JIM HARRIS, a 30-year veteran of ExxonMobil Chemical, says there's no way to consistently predict the ups or downs of the petrochemical industry. The best way to prosper over a long period of time, he says, is to steadily build new production facilities and ignore the industry's profit outlook.

"You take a very long view, and you don't attempt to invest at the peak, don't try to invest in the valley, but you invest for the long haul and let the chips fall where they may," he says. Harris is ExxonMobil's senior vice president in charge of the company's polymers, synthetic rubber, adhesives, films, packaging, and labeling businesses.
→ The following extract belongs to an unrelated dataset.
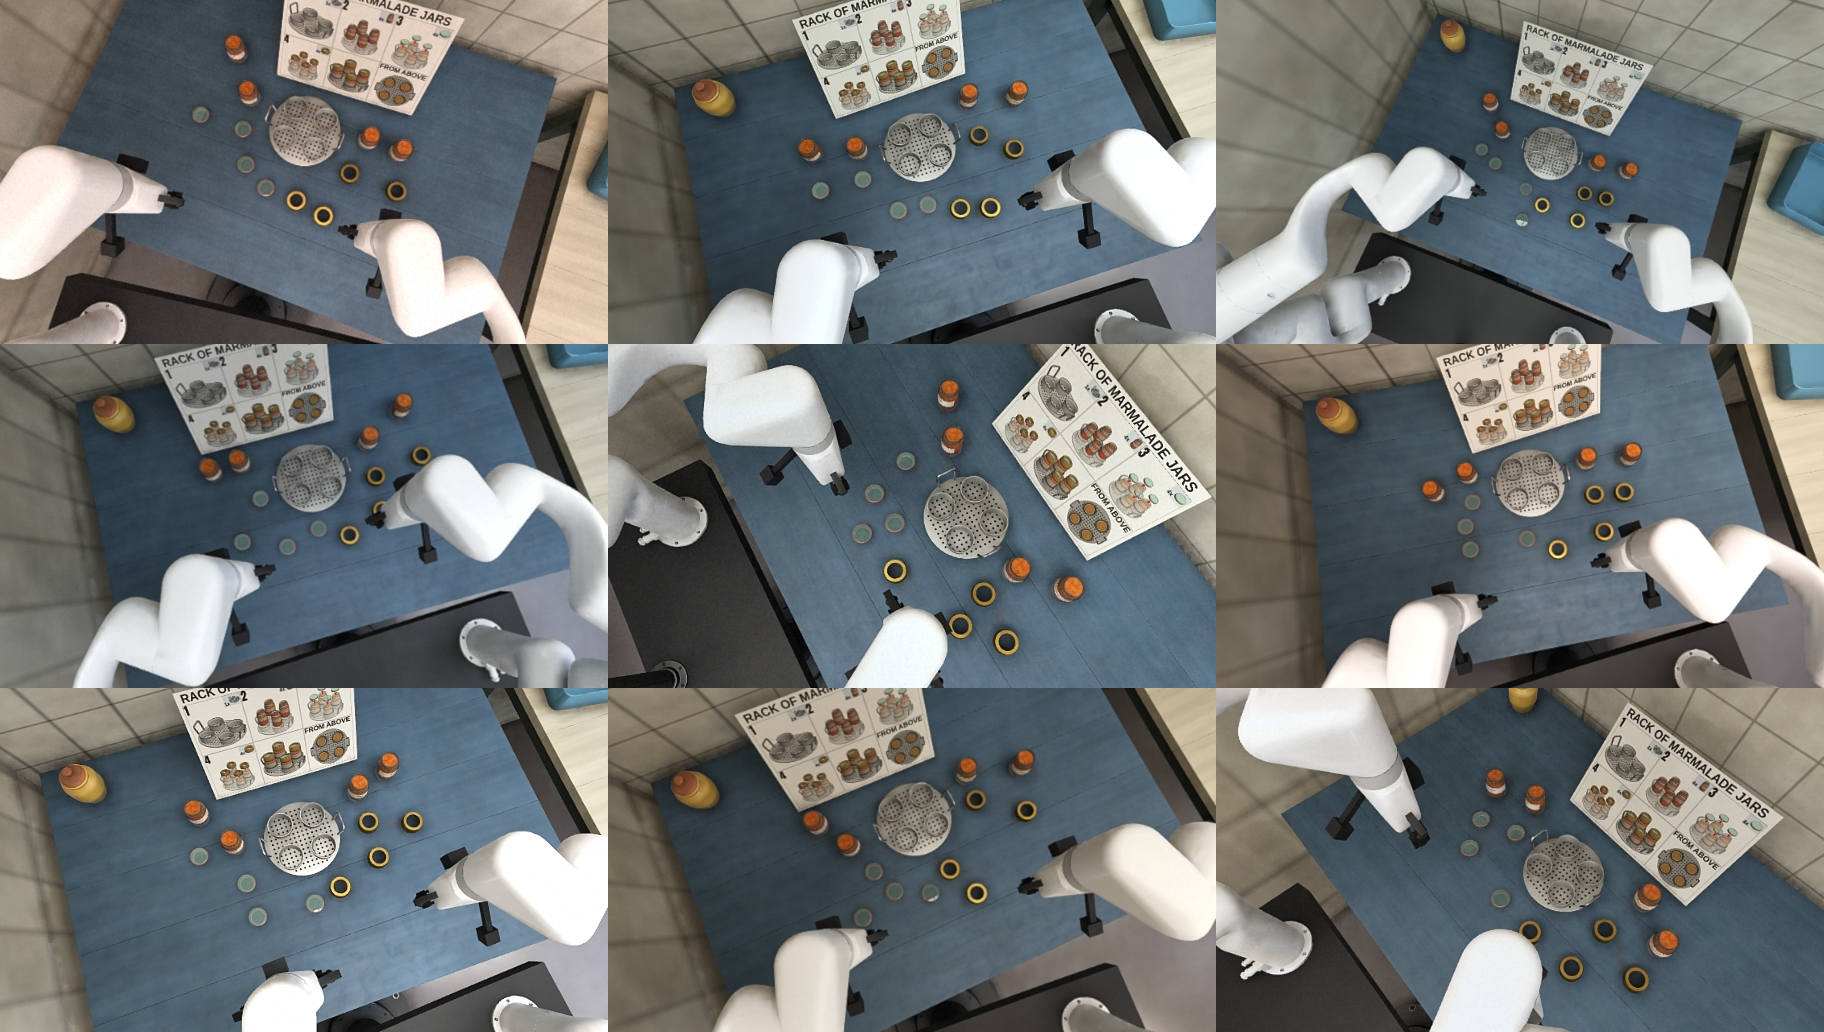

Whatever ExxonMobil Chemical has been doing, its recent financial performance has been stellar. In 2007, it earned $4.5 billion in net profit on sales of $36.8 billion. In the first quarter of 2008, chemical earnings declined 17% compared with the quarter one year earlier but still exceeded $1 billion.

Harris points out that ExxonMobil Chemical, a subsidiary of Exxon Mobil Corp., has not only delivered high profits in recent years but also achieved an exceptionally high rate of return on capital employed, much higher than its industry peers. This strong financial performance, he notes, helps ExxonMobil Chemical secure the financial backing of its parent company when embarking on major capital expenditure projects.

And ExxonMobil Chemical is building a lot of them right now. A long-discussed $5 billion joint-venture refinery and petrochemical project in China's southeast province of Fujian is at the peak of construction and is scheduled to begin production early next year. In Singapore, ExxonMobil has started building its second wholly owned petrochemical complex in the city-state, due to come on-line in 2011.

Until construction began in July 2005, the Fujian project had been under discussion since the early 1990s. Harris says it took a long time to move forward because nothing this complicated had been done before in China. The project involves three partners: China Petroleum & Chemical Corp. (Sinopec) with a 50% stake and ExxonMobil and Saudi Aramco, each with 25% shares. The venture also will operate a network of 750 gas stations in Fujian.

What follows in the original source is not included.